Ди-джеев на входе встречали бычьи шеи, окантованные цепями девяносто шестой пробы, и наставительно вещали:
— Значит так, ди-джей. Ставишь четыре песни хардкора, потом одну песню Шуфутинского. Потом опять четыре песни хардкора, потом опять Шуфутинского. И так все время.
Ди-джей кивал, потому что ничего другого ему не оставалось, разве что присоединиться к рисункам на стене в виде отпечатка собственного тела, проходил к пульту, к которому бандосам доступа не было. Там он насаживал на спрессованный кусок музыки иглу, похожую на кончик скорпионьего хвоста, и она неслась по заданным беговым дорожкам, впиваясь в виниловый диск. Периметр окружности уменьшался, игла, нисходя по спирали, приближалась к центру пластинки. Быки колбасились, Шуфутинский отсутствовал, ди-джей уходил огородами, дабы оградить свой мозг от сотрясения, а нос от поломки.
В моей среде, где доминировали панк и хардкор (не синтетический, а металлический), принято было дырявить себе руки и пускать по венам такие жидкости, как «винт», «черный», «белый» и пр. Только у меня эти процедуры вызывали антиэстэтские чувства. Я не мог и мысли допустить, что стану протыкать свою синюю жилу на сгибе локтя. Поэтому выжил. Но это уже лирика. Выпад в сторону, пока основной персонаж маячит на задворках памяти.
Было время, когда при выходе из Гостинного двора бабушки торговали портвейном, пивом и сигаретами. Серега умудрялся брать у них вино в долг (представьте себе этих бабушек, которые за недодаденный рубль вас съесть готовы). Вино распивалось в какой-нибудь подворотне, раздраконивалась очередная пачка Беломора, и содержимое каждой папиросины тщательно заменялось на сушеный корм для буйного мозга.
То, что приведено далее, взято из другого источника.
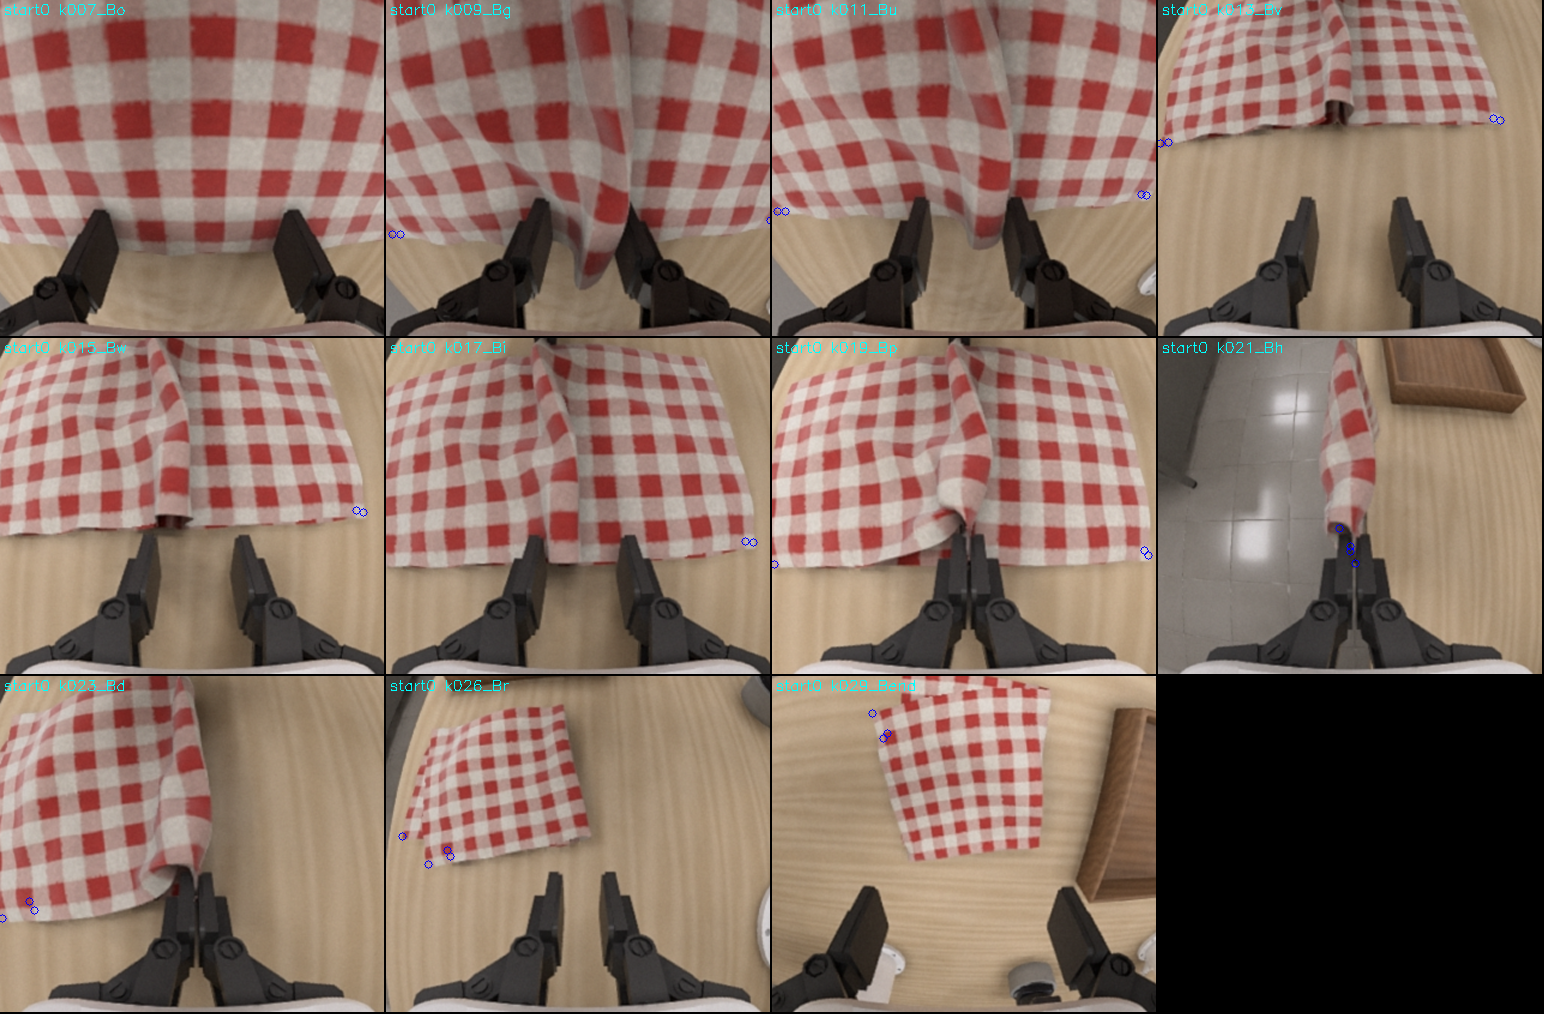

Как-то раз я поинтересовался у Сереги, где его гитара (Fender — родная американская), стоящая ровно тысячу нерублей. Он притаскивал ее иногда в «Трубу» на наши панковские действа. Выяснилось, что гитара ушла за долги — проигрыш в преферанс. Для меня тогда проиграть тысячу долларов было равносильно потере пальцев. А его это нисколько не колыхало. С таким человеком было не страшно поехать куда угодно и за чем угодно. Астрахань замаячила в моем воображении.
Серега форсировал мои сомнения, предложив отправиться туда грядущим летом. Я дал согласие. Но нужно было предупредить родителей, для чего Павлик отправился в деревню, где они проводили свой трудовой отпуск, за благословением. Разморозив холодильник, в котором все равно редко обитало что-нибудь съестное, я покинул квартиру. Всю ночь перед этим мы с Толстым распивали водку. Толстый, включив на полную громкость Exploited, молотил сковородкой по батарее, вызывая приступы агрессии у соседей.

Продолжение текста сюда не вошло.